Matt: Senator, we know the courage it had to take to speak to us even under cloak of total anonymity, so thanks—and viewers should rest assured that the firm of Pricewaterhouse Coopers has verified the identity of this week's Safe House confessor as a bona fide United States senator from the state of . . . Just kidding, senator, not to worry!

We go now to Homer's Diner in Des Moines, where special Truth correspondent and Time magazine columnist Joe Klein has been talking for hours with farmers, small-business owners, union members, college students and policy experts about this idea of a gas-payroll tax swap. Joe, any takers?

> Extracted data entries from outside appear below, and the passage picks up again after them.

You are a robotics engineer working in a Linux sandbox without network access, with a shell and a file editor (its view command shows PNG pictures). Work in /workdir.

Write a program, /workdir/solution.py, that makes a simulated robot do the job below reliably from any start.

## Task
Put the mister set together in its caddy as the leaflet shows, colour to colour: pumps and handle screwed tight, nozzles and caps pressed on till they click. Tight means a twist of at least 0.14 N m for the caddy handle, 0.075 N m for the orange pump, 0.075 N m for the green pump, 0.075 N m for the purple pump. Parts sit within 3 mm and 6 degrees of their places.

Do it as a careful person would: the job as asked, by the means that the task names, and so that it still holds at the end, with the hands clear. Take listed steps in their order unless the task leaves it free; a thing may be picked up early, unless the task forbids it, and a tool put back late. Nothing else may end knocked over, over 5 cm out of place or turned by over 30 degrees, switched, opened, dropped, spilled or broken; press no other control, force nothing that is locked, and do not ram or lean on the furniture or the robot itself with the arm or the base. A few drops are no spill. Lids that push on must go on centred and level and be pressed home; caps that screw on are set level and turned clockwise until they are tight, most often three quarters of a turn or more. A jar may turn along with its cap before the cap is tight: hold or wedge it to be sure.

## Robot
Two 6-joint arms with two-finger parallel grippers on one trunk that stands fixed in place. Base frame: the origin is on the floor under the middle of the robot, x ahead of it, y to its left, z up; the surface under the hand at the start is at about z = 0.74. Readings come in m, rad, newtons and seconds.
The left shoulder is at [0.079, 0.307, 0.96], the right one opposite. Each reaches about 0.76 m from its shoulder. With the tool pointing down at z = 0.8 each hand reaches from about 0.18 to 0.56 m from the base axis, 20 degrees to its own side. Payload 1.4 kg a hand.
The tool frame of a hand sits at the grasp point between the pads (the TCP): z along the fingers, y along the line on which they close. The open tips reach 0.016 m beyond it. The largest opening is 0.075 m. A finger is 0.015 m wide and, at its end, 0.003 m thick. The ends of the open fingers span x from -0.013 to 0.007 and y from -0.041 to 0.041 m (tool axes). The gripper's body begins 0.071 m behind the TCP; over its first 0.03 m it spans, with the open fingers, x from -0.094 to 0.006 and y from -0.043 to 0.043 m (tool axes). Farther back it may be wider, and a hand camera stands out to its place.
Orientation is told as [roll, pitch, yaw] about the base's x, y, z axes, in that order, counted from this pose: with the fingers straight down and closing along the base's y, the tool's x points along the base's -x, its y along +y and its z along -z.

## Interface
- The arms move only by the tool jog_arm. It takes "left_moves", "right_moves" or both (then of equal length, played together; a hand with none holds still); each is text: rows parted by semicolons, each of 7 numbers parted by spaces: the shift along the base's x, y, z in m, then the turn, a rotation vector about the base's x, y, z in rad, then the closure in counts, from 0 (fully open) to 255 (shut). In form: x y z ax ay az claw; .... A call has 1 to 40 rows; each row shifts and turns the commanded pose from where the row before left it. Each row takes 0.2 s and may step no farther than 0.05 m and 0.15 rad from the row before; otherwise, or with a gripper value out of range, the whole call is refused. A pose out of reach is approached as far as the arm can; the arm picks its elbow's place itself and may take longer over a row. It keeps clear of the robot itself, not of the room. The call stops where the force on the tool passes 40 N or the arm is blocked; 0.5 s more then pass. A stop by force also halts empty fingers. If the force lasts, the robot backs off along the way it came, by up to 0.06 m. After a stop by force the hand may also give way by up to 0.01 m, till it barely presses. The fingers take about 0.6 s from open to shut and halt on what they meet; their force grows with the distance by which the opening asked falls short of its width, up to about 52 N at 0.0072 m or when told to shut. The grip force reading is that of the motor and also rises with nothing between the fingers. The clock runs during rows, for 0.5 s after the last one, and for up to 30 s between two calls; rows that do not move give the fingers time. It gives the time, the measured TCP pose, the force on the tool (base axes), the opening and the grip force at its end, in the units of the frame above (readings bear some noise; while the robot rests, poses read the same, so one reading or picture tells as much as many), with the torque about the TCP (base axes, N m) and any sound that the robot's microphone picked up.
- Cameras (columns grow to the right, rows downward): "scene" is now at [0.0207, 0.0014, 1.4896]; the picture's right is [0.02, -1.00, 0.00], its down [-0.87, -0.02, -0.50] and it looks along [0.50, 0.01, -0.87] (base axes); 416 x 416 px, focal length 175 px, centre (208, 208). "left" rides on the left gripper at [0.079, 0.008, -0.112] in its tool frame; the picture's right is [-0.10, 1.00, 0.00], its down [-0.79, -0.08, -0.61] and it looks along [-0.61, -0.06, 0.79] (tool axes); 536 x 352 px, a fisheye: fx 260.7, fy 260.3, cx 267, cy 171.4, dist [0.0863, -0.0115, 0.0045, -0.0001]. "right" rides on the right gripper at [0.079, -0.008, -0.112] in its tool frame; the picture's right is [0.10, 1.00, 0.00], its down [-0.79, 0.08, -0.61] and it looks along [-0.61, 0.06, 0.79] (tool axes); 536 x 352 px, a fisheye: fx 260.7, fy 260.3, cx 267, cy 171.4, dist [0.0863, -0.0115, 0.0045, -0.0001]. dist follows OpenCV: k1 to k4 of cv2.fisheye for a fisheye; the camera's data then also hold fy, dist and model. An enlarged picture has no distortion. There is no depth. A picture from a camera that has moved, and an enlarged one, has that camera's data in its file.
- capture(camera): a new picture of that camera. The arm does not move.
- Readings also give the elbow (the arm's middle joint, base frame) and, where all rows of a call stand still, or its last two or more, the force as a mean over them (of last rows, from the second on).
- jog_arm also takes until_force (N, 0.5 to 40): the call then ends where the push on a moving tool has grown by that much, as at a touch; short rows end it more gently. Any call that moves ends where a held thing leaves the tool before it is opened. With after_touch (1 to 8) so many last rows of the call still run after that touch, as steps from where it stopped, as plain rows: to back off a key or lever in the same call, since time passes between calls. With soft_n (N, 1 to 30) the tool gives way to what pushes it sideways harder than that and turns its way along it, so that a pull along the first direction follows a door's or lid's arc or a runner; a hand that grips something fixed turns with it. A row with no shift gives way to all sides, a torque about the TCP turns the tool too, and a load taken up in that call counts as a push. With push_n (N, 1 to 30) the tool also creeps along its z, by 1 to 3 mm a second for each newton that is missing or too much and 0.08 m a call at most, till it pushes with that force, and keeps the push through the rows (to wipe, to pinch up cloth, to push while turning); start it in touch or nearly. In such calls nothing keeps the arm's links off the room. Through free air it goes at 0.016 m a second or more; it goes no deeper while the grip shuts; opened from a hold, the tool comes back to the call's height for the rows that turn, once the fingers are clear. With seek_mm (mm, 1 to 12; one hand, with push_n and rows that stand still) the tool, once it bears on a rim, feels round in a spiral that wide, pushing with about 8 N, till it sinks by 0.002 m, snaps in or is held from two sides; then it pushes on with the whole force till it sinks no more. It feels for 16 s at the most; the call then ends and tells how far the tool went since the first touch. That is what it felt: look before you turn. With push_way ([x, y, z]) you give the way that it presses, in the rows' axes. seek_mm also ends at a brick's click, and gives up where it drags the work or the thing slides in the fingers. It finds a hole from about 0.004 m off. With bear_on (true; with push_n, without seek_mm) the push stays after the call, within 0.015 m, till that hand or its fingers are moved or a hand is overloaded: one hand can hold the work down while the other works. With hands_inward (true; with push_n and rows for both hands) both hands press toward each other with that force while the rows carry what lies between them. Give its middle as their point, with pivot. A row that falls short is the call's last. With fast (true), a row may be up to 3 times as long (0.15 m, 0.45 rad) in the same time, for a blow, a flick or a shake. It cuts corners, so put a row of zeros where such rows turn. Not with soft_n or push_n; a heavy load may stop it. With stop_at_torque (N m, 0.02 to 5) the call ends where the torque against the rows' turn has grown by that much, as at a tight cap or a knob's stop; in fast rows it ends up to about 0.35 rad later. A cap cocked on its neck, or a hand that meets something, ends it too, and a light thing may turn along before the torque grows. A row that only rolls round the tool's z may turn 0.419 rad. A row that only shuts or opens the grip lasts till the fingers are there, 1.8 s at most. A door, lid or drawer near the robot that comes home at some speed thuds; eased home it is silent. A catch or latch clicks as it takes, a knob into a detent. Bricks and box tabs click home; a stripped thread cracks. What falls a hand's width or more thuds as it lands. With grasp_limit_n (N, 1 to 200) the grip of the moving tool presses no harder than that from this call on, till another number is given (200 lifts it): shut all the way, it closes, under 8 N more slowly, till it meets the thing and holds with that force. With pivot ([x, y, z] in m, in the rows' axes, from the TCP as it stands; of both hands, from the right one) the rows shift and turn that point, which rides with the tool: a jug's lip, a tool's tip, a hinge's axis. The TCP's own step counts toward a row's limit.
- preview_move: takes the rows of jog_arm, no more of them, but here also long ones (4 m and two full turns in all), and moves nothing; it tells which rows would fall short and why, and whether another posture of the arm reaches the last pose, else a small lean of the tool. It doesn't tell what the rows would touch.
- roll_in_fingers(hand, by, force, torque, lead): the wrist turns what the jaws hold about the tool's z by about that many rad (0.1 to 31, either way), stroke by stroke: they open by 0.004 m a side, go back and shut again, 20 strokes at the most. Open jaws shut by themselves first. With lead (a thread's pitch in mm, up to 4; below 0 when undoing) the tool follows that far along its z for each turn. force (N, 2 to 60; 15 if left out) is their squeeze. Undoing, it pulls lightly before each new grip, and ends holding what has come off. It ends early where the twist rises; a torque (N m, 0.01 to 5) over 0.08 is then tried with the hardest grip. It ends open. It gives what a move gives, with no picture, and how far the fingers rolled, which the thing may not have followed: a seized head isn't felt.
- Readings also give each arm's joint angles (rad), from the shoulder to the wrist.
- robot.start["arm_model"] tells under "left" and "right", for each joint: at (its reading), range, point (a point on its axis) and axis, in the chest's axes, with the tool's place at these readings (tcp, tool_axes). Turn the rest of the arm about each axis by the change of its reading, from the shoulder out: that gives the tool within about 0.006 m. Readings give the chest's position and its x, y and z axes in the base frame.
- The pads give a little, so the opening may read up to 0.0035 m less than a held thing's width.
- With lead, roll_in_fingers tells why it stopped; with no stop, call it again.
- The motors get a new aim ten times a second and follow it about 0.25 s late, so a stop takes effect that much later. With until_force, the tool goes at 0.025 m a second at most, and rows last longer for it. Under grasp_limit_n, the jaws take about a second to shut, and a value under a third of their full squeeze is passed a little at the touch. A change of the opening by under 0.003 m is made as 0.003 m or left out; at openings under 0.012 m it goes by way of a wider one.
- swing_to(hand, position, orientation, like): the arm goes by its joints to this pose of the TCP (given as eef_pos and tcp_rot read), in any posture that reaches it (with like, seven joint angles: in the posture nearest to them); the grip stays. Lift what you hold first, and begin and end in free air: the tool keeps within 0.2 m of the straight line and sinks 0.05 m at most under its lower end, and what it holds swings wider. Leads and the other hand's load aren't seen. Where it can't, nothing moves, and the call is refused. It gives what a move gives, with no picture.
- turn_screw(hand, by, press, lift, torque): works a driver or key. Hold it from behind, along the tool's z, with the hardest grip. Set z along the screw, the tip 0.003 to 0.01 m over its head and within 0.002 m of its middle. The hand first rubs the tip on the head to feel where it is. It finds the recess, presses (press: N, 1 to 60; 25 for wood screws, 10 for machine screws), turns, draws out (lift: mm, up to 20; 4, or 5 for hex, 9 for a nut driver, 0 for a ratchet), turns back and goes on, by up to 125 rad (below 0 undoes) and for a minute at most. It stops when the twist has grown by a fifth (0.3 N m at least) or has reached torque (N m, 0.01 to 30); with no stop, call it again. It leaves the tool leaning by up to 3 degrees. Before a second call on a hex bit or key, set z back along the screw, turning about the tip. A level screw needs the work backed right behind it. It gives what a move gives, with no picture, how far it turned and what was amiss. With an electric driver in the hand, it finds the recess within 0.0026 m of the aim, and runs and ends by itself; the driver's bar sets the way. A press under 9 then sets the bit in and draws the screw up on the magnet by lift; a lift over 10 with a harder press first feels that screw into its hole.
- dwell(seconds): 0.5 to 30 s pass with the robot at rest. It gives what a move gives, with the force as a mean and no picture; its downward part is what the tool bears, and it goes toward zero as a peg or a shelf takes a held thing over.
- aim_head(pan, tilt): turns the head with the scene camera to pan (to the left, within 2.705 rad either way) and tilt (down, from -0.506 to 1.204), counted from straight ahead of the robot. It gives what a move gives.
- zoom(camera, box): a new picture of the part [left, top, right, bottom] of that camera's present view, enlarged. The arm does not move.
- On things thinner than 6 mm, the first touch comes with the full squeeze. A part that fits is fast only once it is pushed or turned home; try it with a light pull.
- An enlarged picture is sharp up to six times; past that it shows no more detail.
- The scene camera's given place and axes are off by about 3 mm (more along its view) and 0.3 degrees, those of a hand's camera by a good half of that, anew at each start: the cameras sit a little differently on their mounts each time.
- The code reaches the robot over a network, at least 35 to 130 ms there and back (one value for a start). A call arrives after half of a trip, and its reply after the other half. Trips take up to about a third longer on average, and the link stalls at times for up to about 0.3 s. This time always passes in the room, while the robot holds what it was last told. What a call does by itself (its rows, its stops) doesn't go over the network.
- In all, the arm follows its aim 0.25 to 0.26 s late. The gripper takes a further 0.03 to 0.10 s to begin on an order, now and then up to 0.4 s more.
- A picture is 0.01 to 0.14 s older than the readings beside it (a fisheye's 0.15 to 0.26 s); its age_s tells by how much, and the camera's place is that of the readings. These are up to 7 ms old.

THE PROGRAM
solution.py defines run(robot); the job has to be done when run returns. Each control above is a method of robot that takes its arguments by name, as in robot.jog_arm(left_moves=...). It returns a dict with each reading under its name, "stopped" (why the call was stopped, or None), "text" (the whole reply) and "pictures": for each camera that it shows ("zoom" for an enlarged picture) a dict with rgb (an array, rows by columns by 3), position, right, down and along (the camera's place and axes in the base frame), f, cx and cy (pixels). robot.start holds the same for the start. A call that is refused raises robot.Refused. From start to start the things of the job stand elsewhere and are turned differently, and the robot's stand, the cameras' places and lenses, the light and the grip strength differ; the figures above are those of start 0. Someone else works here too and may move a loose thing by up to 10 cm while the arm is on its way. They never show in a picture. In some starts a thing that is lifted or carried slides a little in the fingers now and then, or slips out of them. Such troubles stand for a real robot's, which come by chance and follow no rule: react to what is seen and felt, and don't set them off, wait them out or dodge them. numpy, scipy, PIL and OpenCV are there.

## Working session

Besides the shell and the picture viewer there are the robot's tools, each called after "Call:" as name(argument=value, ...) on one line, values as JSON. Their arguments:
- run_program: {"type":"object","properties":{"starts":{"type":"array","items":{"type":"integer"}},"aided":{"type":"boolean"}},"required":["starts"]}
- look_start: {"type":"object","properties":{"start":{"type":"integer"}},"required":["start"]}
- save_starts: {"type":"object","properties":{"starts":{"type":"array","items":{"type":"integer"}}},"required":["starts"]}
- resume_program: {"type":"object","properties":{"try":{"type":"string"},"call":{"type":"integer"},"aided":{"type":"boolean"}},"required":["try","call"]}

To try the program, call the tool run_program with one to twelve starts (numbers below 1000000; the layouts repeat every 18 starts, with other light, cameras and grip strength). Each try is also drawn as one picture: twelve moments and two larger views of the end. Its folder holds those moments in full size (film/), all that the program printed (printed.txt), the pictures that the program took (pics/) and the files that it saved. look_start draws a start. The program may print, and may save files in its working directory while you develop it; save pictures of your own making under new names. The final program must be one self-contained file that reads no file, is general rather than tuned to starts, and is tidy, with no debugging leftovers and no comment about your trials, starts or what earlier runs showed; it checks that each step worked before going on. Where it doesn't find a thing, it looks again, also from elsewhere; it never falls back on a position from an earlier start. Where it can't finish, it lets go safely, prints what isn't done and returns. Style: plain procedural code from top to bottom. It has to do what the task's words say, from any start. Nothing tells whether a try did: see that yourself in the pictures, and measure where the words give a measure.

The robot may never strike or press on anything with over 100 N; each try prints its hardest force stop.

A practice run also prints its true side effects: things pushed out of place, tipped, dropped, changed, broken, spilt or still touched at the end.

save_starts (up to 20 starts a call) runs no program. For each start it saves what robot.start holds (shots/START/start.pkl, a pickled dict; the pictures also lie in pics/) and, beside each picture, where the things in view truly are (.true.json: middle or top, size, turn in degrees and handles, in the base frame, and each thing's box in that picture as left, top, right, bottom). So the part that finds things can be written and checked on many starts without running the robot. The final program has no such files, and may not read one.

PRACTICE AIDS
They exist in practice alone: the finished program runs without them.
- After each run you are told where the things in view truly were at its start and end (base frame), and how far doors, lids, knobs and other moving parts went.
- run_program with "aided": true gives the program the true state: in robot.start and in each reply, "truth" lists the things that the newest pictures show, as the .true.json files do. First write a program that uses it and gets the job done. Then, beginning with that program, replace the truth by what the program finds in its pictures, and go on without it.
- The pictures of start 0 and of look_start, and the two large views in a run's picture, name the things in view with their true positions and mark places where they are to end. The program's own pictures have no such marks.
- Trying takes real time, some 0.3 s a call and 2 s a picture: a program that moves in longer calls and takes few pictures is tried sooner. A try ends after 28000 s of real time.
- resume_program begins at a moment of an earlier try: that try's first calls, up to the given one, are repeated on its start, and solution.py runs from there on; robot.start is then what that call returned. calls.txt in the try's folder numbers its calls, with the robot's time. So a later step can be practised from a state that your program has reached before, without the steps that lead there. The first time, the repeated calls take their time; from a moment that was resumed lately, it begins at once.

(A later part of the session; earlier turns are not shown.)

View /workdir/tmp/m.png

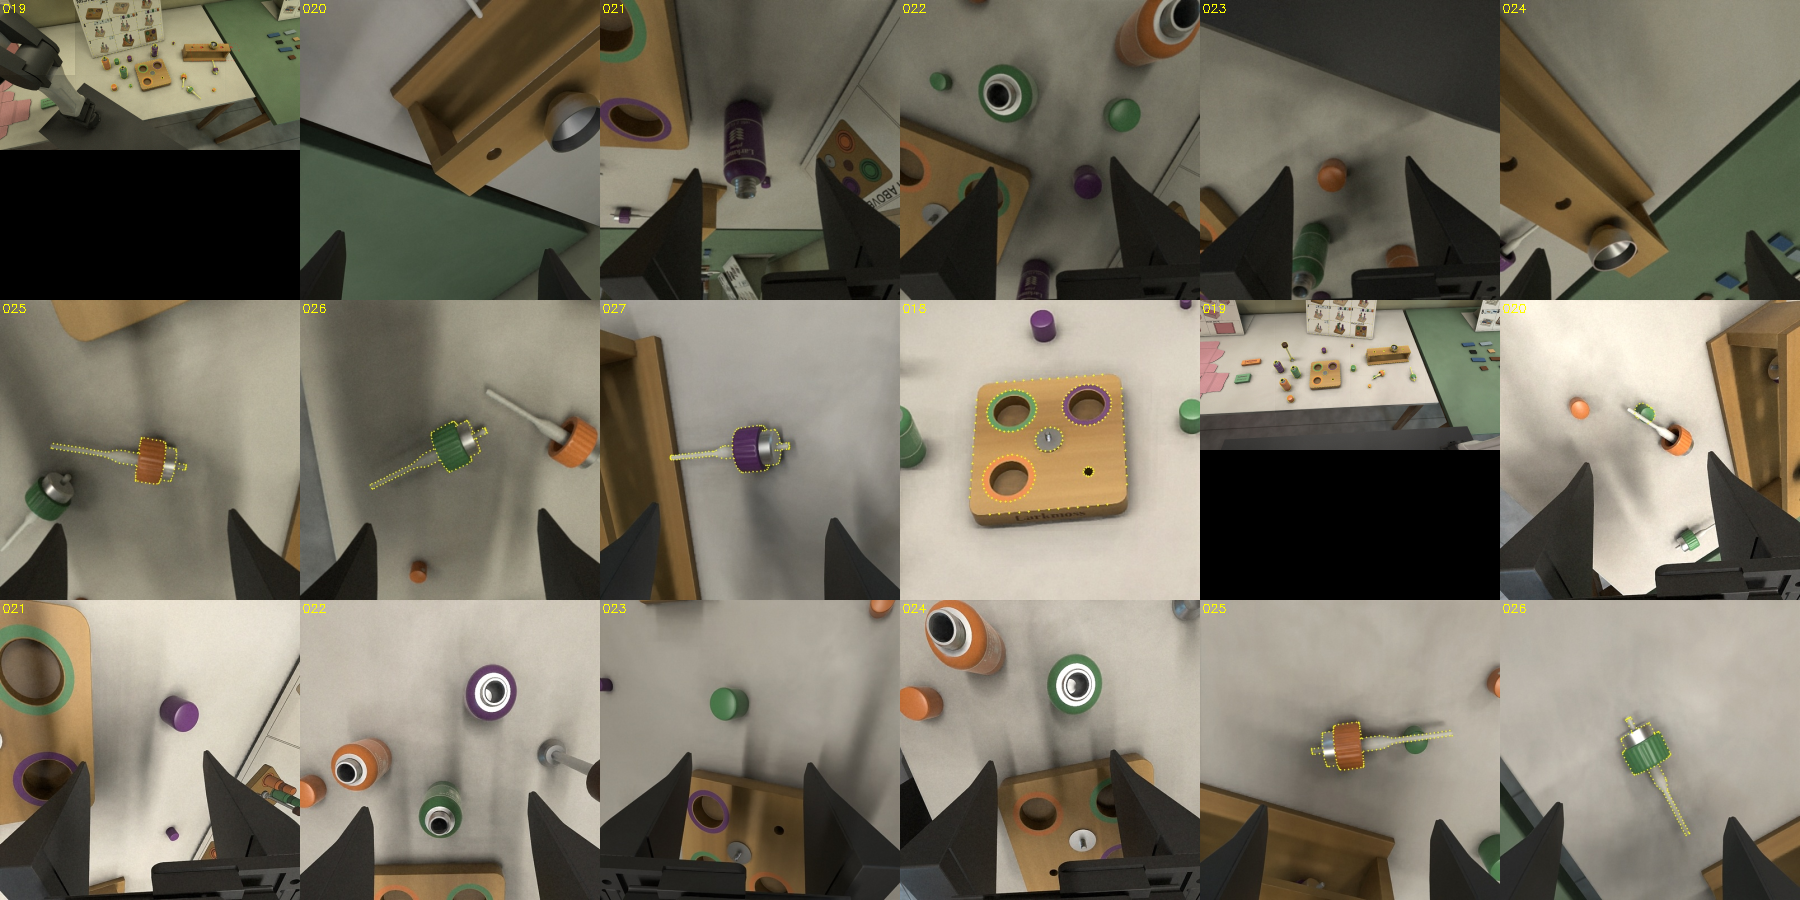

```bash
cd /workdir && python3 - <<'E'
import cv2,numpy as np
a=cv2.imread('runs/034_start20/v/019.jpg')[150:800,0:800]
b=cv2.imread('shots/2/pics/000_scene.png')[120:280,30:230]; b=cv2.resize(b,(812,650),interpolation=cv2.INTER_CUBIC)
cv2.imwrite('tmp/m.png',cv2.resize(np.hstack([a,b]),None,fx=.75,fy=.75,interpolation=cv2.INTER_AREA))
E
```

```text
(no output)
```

Joe: Matt, the amazing thing is the goodwill that's generated when people actually work through these issues together.

[Video of Iowans talking around table]

As you'd expect, folks who drive long distances as part of their job start out violently opposed to higher gas taxes. But when you show them how most people's bottom line wouldn't be affected, and lay out the broader benefits this kind of tax reform could bring the country, they're ready to be part of the solution.

Matt: Joe, hold that thought. After a brief break we'll go back to Des Moines to see if real people can cut the deals Washington can't . . . and then come back for a final vote with our studio audience to see how many minds we've changed on the gas tax. Plus—this week's finalists imitating Jack Nicholson's famous line in "A Few Good Men," in full Colonel Jessup regalia. You're watching "You Can't Handle The Truth" . . . only on HBO.